Nitrogen “fixed” as ammonia and nitrates is taken up directly by plants and incorporated in their tissues as plant proteins. The nitrogen then passes through the food chain from plants to herbivores to carnivores (see Food Web). When plants and animals die, the nitrogenous compounds are broken down by decomposing into ammonia, a process called ammonification. Some of this ammonia is taken up by plants; the rest is dissolved in water or held in the soil, where microorganisms convert it into nitrates and nitrites in a process called nitrification. Nitrates may be stored in decomposing humus or leached from the soil and carried to streams and lakes. They may also be converted to free nitrogen through denitrification and returned to the atmosphere.

In natural systems, nitrogen lost by denitrification, leaching, erosion, and similar processes is replaced by fixation and other nitrogen sources.

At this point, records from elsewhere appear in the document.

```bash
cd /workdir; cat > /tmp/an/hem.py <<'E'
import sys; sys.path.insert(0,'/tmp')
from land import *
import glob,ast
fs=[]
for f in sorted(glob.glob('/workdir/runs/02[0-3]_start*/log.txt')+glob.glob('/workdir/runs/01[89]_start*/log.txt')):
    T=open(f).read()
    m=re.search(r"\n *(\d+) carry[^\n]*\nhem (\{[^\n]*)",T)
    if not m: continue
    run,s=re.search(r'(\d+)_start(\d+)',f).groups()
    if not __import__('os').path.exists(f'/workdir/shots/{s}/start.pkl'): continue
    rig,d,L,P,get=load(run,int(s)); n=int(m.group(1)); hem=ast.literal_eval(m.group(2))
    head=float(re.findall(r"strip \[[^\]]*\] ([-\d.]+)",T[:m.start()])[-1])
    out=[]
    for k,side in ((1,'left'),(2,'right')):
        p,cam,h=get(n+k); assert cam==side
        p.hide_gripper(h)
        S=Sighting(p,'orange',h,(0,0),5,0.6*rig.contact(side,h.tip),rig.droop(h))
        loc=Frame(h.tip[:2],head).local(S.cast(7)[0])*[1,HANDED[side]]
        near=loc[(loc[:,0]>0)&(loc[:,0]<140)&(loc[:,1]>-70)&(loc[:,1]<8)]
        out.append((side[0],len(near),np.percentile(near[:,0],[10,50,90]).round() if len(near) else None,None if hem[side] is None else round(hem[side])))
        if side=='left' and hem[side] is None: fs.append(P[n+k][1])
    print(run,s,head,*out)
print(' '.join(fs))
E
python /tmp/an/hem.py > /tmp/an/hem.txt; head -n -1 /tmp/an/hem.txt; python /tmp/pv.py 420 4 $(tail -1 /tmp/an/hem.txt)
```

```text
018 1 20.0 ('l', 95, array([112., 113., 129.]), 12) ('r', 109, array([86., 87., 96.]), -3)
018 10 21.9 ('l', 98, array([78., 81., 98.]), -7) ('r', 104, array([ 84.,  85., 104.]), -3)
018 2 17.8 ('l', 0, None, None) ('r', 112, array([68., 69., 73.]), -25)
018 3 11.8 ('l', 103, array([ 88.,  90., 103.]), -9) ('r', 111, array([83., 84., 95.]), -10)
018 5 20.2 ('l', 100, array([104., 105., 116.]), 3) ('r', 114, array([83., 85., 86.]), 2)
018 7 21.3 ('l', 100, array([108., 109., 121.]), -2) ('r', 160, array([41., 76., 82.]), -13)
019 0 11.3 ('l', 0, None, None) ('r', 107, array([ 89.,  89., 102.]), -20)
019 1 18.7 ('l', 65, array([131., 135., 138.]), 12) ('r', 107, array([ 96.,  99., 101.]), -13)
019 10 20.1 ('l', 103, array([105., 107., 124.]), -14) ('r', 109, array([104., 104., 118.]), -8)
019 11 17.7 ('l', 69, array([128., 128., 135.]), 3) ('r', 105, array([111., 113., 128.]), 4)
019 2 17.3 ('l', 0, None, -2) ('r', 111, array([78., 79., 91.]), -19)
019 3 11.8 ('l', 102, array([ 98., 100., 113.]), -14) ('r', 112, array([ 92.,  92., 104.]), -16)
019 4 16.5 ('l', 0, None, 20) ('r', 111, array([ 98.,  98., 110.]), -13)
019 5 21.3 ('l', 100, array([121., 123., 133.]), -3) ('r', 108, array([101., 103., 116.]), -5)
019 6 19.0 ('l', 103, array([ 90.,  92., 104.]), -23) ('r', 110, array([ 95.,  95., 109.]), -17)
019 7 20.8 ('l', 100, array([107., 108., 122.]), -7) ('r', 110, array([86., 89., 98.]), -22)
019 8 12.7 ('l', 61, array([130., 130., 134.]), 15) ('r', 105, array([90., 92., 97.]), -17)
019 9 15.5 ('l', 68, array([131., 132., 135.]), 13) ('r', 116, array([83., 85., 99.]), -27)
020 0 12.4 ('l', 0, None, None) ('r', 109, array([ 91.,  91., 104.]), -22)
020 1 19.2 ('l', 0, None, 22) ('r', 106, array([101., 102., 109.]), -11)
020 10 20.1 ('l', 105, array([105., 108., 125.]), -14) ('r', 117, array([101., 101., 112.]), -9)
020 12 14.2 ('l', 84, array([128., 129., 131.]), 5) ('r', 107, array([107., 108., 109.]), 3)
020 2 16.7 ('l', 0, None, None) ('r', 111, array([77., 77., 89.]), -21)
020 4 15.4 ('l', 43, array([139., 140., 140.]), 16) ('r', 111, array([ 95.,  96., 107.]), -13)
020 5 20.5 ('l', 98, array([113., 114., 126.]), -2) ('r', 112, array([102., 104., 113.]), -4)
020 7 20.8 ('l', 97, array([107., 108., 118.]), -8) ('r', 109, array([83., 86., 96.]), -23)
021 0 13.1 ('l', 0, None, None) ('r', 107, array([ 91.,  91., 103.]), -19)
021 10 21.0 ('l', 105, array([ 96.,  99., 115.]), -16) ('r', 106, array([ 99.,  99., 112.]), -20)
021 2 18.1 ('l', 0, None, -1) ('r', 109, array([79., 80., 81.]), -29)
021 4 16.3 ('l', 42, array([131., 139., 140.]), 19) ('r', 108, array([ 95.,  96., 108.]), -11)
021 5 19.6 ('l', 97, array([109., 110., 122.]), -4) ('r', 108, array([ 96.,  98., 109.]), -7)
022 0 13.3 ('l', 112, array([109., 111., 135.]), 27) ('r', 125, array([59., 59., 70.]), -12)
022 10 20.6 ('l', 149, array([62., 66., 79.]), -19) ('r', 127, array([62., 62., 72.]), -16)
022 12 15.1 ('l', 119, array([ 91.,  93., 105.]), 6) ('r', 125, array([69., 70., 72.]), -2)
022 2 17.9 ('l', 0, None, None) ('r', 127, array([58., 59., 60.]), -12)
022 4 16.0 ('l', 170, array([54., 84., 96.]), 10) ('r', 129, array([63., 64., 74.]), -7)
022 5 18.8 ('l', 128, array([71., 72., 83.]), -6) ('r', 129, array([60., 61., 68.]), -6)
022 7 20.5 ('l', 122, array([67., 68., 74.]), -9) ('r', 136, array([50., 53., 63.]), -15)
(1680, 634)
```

Human intrusion in the nitrogen cycle, however, can result in less nitrogen being cycled, or in an overload of the system. For example, the cultivation of croplands, harvesting of crops, and cutting of forests all have caused a steady decline of nitrogen in the soil. (Some of the losses on agricultural lands are replaced only by applying energy-expensive nitrogenous fertilizers manufactured by artificial fixation.) On the other hand, the leaching of nitrogen from overfertilized croplands, cutover forestland, and animal wastes and sewage has added too much nitrogen to aquatic ecosystems, resulting in reduced water quality and the stimulation of excessive algal growth. In addition, nitrogen dioxide poured into the atmosphere from automobile exhausts and power plants breaks down to form ozone and reacts with other atmospheric pollutants to form photochemical smog.